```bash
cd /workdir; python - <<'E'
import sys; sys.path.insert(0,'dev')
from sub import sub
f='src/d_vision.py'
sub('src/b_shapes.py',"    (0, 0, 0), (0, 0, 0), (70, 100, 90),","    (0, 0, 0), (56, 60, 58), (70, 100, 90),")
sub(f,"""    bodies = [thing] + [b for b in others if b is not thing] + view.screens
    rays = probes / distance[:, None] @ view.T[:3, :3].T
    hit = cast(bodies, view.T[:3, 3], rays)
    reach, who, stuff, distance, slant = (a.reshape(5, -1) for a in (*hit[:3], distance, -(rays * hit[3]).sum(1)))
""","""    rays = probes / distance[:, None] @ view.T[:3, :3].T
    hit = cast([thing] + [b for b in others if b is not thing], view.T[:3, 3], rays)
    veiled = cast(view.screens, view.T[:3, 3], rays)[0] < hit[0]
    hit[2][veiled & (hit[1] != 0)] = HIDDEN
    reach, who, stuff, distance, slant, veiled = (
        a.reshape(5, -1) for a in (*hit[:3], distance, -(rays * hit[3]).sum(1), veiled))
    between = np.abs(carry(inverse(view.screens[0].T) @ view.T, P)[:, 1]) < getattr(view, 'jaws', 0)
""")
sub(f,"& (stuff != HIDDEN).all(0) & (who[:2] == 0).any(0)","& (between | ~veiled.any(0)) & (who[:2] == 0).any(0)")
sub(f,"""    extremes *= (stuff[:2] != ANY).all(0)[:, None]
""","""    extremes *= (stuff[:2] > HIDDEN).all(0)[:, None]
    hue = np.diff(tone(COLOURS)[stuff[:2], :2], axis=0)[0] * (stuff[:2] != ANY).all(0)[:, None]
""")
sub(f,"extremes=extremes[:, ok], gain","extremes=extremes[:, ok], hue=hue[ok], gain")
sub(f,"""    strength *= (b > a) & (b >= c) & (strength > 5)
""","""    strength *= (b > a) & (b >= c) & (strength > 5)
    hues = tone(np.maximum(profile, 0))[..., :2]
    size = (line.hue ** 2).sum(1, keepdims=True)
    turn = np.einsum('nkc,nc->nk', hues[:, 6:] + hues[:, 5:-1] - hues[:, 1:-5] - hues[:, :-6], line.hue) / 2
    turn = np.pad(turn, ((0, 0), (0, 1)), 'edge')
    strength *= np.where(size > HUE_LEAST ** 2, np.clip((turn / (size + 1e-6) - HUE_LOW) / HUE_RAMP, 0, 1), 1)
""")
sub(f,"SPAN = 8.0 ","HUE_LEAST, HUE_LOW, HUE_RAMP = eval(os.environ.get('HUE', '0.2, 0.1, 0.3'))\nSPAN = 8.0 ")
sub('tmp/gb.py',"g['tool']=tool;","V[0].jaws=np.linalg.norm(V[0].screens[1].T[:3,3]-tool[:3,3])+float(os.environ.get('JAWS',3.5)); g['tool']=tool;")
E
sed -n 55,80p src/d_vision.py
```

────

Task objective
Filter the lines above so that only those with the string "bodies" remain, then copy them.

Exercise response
sub(f,"""    bodies = [thing] + [b for b in others if b is not thing] + view.screens
    hit = cast(bodies, view.T[:3, 3], rays)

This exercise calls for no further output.